ヒヤリ・ハット分析 エディロール服用中の患者がカルシウムを摂取

ヒヤリ・ハット

以前の記事に引き続き、公益財団法人日本医療機能評価機構の薬局ヒヤリ・ハット事例収集・分析事業の事例の紹介、考察について書きたいと思います。

少し前になりますが、活性化ビタミンD3製剤のエディロールカプセル®を服用中の患者が、カルシウムを含むドリンク剤を服用していた事例です。特に健康被害が出たわけではないですが、今後も起きないとも限らないので、健康被害を未然に防いだ事例として、とてもいいものだと思います。

【事例の内容】
エディロールカプセルを服用している患者に、カルシウムを含有するサプリメントの摂取の有無を確認したところ、カルシウムを含むドリンク剤(1本にカルシウム250mg含有)を毎日飲んでいること、飲み始めて間もないことがわかった。患者に高カルシウム血症の症状は見られなかった。

【背景・要因】
当薬局では、エディロールカプセルを服用している患者に対し、カルシウムを含有するサプリメントの摂取の有無の確認を行っている。本患者に対しては、エディロールカプセルの服用を開始する際の説明や、定期的な確認が不十分であった可能性がある。

ご存じのように、腸管からカルシウムの吸収が吸収される際には活性化ビタミンD3が必要です。骨粗鬆症の患者は血中カルシウム濃度が十分でないことが多く、そのため活性化ビタミンD3製剤でカルシウムの吸収を促進します。
カルシウムの吸収が促進される反面、過度に血中カルシウム濃度が高くなってしまう事もあります。これを高カルシウム血症といいます。
※高カルシウム血症については詳しい解説が必要だと思ので、次回の記事で書きます。

エディロールカプセル®の添付文書をみると
「本剤投与中は血清カルシウム値を定期的(3~6カ月に1回程度)に測定し、異常が認められた場合には直ちに休薬し、適切な処置を行うこと。」
と記載されています。
同じ活性化ビタミンD3製剤のアルファロール®の添付文書にも「過量投与を防ぐため、本剤投与中、血清カルシウム値の定期的測定を行い、血清カルシウム値が正常値を超えないよう投与量を調整すること。」と記載されています。

このようにカルシウムの吸収を促進する薬物では定期的に血清カルシウム濃度を測定することが定められています。高カルシウム血症を防ぐために、カルシウムの過度な摂取は控えなければなりません。

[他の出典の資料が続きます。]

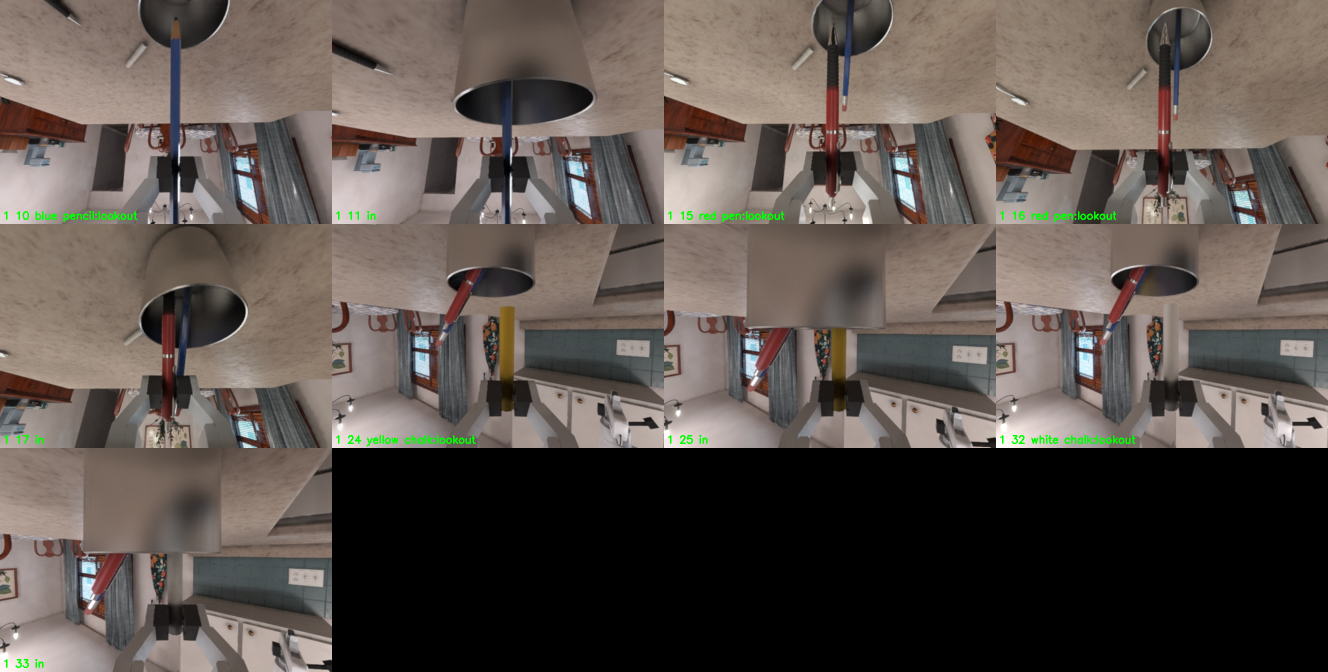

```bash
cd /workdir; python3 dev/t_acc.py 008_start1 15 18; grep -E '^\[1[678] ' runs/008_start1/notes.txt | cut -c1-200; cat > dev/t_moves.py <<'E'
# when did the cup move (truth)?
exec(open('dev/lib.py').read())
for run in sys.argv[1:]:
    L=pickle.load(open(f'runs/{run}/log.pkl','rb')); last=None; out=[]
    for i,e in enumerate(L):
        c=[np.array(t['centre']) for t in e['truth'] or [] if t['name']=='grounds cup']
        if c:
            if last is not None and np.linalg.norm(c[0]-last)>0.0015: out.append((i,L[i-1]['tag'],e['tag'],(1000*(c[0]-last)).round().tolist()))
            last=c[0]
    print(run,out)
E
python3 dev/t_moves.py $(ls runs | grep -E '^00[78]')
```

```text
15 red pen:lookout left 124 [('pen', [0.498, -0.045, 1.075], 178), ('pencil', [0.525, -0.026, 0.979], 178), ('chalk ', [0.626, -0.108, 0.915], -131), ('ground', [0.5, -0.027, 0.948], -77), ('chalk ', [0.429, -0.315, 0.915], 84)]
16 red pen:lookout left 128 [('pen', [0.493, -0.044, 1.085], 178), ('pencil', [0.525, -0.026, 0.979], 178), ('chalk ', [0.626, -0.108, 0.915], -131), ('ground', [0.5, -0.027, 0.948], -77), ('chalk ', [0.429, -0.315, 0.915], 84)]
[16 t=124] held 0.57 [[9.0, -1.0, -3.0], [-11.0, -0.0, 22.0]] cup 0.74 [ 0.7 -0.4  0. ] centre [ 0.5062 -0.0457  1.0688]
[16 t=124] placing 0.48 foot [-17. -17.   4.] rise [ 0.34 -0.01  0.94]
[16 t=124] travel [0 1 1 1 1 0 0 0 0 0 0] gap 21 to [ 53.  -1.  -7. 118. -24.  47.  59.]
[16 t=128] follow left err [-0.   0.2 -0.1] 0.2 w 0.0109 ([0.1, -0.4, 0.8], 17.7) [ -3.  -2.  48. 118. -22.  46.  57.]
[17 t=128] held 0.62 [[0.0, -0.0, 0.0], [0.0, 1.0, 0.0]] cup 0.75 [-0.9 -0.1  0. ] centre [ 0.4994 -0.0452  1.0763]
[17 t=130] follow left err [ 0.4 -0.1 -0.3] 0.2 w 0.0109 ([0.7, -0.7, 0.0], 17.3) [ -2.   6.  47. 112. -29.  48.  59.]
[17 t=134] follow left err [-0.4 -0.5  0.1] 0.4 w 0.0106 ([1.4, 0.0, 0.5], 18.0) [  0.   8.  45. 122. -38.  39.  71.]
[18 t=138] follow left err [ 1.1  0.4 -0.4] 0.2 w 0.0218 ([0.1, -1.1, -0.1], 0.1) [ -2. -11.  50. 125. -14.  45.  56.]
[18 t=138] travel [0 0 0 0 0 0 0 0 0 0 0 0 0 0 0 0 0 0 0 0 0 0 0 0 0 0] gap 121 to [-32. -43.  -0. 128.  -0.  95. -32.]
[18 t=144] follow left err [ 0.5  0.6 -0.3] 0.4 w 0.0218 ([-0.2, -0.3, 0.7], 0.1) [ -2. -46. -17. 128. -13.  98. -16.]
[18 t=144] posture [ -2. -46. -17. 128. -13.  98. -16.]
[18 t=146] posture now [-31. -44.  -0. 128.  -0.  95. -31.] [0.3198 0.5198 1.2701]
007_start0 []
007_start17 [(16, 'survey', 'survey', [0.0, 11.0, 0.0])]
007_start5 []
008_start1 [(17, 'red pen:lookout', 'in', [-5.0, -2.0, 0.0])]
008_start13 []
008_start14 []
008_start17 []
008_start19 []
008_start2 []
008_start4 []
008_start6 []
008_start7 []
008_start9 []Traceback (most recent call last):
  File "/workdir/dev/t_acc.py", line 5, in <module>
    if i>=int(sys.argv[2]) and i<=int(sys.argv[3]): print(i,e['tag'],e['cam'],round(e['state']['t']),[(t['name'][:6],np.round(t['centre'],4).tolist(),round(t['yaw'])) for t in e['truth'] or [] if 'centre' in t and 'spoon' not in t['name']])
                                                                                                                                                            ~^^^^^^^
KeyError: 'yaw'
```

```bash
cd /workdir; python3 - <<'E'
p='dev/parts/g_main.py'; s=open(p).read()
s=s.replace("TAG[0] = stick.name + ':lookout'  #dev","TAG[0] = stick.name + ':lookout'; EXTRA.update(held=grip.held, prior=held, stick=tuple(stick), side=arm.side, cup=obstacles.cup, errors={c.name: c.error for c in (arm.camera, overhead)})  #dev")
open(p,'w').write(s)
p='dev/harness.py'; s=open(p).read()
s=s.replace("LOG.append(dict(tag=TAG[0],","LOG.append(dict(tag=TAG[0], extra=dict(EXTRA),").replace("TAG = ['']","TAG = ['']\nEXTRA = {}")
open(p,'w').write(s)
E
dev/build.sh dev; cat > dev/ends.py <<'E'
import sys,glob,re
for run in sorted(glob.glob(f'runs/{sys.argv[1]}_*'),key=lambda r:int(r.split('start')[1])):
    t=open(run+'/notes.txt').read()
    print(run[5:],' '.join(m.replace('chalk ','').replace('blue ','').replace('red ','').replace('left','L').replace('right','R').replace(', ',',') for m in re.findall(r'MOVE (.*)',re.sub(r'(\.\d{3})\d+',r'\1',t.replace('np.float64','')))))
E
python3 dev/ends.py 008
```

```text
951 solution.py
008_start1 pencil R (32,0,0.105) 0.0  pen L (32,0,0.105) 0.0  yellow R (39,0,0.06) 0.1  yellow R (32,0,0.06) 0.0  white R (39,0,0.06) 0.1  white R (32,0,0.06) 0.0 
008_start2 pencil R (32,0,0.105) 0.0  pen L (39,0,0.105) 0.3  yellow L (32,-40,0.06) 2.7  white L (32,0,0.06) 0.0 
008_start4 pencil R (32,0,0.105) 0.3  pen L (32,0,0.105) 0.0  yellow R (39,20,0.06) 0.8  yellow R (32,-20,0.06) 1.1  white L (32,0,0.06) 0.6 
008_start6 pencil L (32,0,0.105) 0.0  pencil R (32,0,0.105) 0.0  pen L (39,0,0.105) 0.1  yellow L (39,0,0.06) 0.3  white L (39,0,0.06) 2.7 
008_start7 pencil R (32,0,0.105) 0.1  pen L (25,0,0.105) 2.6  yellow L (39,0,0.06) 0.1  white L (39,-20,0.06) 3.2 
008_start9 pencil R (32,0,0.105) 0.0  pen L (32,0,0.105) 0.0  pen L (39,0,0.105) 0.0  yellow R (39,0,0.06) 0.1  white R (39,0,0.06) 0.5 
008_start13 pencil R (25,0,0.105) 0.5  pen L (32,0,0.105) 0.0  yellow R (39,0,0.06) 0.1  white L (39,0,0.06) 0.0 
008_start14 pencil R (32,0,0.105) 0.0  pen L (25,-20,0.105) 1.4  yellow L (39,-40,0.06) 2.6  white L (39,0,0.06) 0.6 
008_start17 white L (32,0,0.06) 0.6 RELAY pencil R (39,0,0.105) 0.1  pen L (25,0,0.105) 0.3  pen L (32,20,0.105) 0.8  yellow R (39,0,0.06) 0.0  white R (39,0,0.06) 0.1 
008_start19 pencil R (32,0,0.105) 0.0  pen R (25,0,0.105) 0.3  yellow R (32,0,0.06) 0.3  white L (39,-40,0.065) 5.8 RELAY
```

骨粗鬆症の予防と治療ガイドライン2015年版で、食事指導において
「高用量のカルシウムを摂取することにより、急激に血清カルシウム濃度が上昇する可能性が考えられることから、現時点では、サプリメント、カルシウム薬として1回に500mg以上を摂取しないように注意する必要があろう。また、ビタミンDとの併用時には高カルシウム血症にも注意が必要である。」
と書かれています。
どこの薬局でも、普段からお薬手帳や薬歴を用いて医療用医薬品の併用薬については気を配っていると思われます。カルシム製剤はアスパラCA®や乳酸カルシウム®、カルチコール®など限られたものしかありませんが、健康食品、サプリメントなどにはカルシウムを含むものが多くあります。

例えばDHCのカルシウム/マグでは1日360㎎、ディアナチュラのカルシウム・マグネシウムでは1日350㎎、栄養機能食品の牛乳の「毎日骨太」ではコップ1杯(200mL)あたり340㎎のカルシウムが含まれています。
高カリウム血症については医療用医薬品の併用薬よりも、健康食品やサプリメントの方を気にしなくてはいけないでしょう。

薬剤服用歴管理指導料の算定要件について、通知を見直すと以下のようになっています。
(3)薬剤服用歴の記録には、次の事項等を記載し、最終記入日から起算して3年間保存する。
(ア)~~
(イ)~~
(ウ)に患者の体質(アレルギー歴、副作用歴等を含む)、薬学的管理に必要な患者の生活像及び後発医薬品の使用に関する患者の意向
(エ)~~
(オ)併用薬(要指導医薬品、一般用医薬品、医薬部外品及び健康食品を含む。)等の状況及び服用薬と相互作用が認められる飲食物の摂取状況

投薬の際には健康食品、サプリメント、その他患者の生活像についても情報を収集しなくてはならないことを忘れずに、患者の安全を守っていかなくてはなりません。